Terms defined in the Agreement shall have the same meaning in this Amendment
unless otherwise defined herein.
B. Member and Manager now desire to amend the Agreement as set forth
below.
C. In accordance with sections 14.2 and 7.7 of the Agreement, Member
hereby waives notice of any meeting, and consents to and approves the action
taken in this Amendment.
AGREEMENT
Now, therefore, in consideration of the mutual promises and other
valuable consideration, the parties agree as follows:
1. Amendments.
a. Article 1, DEFINITIONS, "Carriage House Inn," is deleted
and replaced in its entirety with the following:
"'Carriage House Inn' means the eight-room lodging facility,
excluding the Carriage House Residence, located on the real
property apart from the Main Residence."
b. Article 1, DEFINITIONS, "Residence Calendar," is deleted
and replaced in its entirety with the following:
"'Residence Calendar' means the calendar prepared annually by
the Manger and circulated to the Members in late fall, which
describes the Exclusive Weeks available for selection and
confirms the selection priority of the Members. The 50
Exclusive Weeks in each Residence Calendar will generally run
between May 1 to May 1 as adjusted to commence at the
beginning of an Exclusive Week and end after the expected
winter closing date for the Aspen
Mountain ski season. The Manager shall set aside two weeks (or
three weeks in certain years) each calendar year for
maintenance, repairs and other improvements to the Property."
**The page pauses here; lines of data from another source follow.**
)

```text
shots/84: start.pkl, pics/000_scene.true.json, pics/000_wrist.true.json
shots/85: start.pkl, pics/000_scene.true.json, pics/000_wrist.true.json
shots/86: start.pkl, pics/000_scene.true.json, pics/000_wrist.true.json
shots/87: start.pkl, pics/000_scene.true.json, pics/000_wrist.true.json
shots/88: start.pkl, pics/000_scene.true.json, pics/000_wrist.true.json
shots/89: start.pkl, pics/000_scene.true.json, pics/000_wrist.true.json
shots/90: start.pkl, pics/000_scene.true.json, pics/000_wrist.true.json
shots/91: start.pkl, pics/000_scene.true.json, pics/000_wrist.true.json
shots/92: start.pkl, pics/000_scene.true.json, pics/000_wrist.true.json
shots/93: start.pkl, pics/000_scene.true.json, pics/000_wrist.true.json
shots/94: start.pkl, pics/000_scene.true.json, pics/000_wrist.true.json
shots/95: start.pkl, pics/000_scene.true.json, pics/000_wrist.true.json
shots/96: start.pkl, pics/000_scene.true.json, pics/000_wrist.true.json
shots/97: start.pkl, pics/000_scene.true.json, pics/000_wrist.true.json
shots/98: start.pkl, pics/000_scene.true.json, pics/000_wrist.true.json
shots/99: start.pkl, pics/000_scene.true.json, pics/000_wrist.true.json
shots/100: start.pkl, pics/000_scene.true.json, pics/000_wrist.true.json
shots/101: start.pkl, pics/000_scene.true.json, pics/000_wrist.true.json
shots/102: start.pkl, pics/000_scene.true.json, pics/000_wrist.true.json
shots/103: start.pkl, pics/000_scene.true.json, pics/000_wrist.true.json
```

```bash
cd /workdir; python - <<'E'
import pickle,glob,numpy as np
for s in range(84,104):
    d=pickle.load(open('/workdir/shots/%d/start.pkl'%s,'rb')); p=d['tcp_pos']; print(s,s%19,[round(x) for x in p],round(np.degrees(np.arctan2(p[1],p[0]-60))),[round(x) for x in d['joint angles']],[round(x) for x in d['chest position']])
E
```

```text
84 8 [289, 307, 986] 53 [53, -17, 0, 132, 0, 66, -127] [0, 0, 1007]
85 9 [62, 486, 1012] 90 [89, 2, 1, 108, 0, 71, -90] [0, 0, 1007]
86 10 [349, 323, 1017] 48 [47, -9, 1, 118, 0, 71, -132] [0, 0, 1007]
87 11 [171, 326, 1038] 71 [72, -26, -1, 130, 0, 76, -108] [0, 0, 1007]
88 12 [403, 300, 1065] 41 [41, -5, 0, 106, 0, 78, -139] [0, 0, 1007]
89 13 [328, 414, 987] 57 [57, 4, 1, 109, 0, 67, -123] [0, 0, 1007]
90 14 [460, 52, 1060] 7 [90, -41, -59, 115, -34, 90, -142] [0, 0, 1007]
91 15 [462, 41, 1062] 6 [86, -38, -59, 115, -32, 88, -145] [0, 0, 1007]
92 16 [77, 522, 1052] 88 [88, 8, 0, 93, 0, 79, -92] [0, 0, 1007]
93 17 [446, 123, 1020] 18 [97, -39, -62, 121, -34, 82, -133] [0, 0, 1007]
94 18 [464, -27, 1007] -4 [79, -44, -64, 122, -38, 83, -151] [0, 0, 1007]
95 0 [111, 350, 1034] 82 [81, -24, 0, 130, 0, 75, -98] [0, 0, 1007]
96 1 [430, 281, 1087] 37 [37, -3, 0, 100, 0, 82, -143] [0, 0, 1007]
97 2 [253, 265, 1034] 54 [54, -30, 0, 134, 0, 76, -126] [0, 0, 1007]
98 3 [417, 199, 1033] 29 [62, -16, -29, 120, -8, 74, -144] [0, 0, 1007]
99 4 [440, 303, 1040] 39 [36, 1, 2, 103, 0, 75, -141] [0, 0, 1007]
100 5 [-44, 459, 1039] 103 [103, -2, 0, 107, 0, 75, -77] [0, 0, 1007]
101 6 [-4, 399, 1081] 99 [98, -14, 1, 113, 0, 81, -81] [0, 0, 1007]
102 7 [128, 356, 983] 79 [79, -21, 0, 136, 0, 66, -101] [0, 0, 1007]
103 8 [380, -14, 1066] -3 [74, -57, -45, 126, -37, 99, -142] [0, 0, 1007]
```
c. In Article 1, DEFINITIONS, "Manager," the reference to
"Xxxxx Xxxxxx and Xxxxxx Xxxxxx" is deleted and replaced with reference
to "Xxxxx X. Xxxxxx and Xxxxxx X. Xxxxxx."
d. In Section 4.5, "Required Additional Capital
Contributions," the phrase in the first sentence of "as approved by the
Members by Majority Vote of the Units," is deleted and replaced with
the phrase "as approved by the Members by Two-Thirds Vote of the
Units."
e. Section 4.7, "Issuance of Other Securities," is deleted in
its entirety.
f. In Section 4.8(iii), "Withdrawals and Interest," the
reference to "Article 11" is deleted and replaced with reference to
"Article 12."
g. In Section 4.9, "Legend," the reference to "March 31,
2003," is deleted and replaced with reference to "March 21, 2003."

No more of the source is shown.